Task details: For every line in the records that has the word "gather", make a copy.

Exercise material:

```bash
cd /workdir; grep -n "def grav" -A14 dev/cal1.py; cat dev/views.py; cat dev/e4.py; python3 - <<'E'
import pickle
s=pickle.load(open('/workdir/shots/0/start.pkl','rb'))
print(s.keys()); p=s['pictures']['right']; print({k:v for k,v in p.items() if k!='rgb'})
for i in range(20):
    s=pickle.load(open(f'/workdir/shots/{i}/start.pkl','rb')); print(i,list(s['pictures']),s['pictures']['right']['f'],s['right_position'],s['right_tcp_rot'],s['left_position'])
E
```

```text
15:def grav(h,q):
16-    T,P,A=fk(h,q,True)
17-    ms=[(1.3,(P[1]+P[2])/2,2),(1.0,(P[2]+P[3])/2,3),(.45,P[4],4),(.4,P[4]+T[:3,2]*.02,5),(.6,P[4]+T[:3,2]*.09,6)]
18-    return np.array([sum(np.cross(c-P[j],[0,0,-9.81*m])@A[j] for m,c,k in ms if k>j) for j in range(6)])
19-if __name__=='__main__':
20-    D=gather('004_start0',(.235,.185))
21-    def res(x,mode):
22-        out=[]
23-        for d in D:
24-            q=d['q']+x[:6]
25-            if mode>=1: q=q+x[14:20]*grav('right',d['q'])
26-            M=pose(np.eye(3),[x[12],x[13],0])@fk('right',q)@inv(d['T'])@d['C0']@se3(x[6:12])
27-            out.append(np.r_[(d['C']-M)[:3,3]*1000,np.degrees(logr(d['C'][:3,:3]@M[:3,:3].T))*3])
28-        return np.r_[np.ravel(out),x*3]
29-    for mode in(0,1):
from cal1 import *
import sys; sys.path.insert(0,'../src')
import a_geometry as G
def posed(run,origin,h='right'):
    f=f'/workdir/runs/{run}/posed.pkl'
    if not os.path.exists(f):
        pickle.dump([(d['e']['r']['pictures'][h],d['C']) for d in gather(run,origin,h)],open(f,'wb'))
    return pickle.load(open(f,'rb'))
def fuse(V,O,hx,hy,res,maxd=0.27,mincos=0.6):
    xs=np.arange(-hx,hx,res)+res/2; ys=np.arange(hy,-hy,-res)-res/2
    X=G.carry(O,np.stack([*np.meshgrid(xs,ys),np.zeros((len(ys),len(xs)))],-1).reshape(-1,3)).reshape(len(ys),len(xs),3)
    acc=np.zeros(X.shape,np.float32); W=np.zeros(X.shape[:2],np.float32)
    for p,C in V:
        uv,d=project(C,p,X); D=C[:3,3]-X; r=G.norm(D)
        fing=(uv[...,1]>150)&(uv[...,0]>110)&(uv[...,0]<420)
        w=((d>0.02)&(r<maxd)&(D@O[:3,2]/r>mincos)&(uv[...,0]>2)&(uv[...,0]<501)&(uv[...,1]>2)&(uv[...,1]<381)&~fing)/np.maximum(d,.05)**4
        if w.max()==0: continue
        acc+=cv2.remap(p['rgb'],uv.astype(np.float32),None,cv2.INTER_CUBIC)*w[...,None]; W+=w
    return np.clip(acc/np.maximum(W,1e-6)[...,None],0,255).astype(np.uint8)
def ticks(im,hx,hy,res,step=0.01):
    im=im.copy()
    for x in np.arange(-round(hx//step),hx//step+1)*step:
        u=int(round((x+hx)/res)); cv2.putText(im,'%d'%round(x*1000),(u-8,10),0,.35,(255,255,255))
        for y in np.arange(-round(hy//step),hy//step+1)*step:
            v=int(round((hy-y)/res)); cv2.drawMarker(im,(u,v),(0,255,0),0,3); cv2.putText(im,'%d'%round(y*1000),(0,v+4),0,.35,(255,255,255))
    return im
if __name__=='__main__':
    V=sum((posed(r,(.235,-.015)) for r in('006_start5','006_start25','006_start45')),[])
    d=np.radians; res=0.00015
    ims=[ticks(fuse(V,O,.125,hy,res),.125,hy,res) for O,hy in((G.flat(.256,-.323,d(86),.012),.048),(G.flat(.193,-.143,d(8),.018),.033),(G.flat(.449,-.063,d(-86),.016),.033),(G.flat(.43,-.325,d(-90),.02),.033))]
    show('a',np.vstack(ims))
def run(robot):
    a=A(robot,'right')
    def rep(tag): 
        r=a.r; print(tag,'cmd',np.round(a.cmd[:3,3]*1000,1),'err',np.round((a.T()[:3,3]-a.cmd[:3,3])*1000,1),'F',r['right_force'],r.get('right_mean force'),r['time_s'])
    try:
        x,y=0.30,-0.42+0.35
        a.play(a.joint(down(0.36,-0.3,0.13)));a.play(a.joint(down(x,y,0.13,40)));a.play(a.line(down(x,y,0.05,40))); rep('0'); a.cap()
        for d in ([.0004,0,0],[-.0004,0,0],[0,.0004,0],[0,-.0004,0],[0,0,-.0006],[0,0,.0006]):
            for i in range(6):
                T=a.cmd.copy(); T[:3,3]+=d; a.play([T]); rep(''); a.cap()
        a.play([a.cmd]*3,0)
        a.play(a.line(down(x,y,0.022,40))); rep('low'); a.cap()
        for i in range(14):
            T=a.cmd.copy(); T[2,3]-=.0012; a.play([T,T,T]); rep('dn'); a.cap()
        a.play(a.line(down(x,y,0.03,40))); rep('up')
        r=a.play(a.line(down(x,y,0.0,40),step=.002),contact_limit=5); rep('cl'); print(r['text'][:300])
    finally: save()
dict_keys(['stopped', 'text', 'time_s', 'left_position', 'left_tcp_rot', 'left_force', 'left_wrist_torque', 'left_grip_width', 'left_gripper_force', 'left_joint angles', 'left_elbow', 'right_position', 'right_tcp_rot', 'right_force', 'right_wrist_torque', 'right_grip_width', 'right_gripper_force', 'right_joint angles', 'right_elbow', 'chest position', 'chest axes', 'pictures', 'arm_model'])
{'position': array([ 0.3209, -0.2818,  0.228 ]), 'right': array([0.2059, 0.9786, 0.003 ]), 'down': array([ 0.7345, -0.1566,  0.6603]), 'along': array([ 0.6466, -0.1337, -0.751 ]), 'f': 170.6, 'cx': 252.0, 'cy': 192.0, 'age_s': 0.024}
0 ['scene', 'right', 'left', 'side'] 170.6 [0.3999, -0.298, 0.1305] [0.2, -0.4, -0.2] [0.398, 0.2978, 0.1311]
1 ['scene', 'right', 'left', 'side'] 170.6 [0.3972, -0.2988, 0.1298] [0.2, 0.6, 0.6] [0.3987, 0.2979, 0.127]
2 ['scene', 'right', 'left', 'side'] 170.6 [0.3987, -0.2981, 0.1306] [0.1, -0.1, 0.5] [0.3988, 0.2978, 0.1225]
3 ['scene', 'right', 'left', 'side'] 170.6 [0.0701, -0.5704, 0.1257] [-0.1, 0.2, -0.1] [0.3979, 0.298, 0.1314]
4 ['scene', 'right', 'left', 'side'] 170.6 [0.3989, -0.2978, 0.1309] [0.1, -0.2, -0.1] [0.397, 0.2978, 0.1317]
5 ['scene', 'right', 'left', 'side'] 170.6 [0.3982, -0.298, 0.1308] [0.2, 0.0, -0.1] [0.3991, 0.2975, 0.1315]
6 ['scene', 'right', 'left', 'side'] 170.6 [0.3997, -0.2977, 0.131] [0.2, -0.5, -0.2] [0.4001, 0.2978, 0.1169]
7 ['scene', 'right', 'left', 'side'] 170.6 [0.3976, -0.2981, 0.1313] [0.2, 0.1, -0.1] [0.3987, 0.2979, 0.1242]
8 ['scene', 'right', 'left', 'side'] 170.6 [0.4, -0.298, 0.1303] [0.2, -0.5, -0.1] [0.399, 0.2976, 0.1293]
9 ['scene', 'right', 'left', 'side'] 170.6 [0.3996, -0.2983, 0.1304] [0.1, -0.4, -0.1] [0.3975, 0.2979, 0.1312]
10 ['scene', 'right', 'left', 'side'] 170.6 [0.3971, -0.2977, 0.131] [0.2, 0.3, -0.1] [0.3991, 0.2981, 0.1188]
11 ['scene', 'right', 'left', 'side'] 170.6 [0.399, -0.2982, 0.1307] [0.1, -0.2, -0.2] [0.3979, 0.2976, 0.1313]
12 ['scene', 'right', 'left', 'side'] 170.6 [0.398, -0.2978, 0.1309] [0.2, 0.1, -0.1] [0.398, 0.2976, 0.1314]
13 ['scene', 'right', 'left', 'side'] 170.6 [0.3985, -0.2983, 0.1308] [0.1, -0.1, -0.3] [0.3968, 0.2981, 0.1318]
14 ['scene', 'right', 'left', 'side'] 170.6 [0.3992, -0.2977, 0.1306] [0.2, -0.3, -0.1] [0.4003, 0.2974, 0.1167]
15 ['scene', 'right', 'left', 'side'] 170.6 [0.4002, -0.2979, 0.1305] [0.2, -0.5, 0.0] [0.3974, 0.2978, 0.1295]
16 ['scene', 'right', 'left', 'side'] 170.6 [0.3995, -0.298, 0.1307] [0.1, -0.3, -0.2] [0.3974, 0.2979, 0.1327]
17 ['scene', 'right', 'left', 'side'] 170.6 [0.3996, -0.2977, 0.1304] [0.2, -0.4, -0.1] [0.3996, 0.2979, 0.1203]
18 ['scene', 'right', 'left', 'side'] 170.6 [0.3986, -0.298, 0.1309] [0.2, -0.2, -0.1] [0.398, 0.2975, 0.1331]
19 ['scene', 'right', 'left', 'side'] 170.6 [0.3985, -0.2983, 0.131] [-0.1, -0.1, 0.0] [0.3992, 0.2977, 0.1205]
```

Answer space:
20-    D=gather('004_start0',(.235,.185))
        pickle.dump([(d['e']['r']['pictures'][h],d['C']) for d in gather(run,origin,h)],open(f,'wb'))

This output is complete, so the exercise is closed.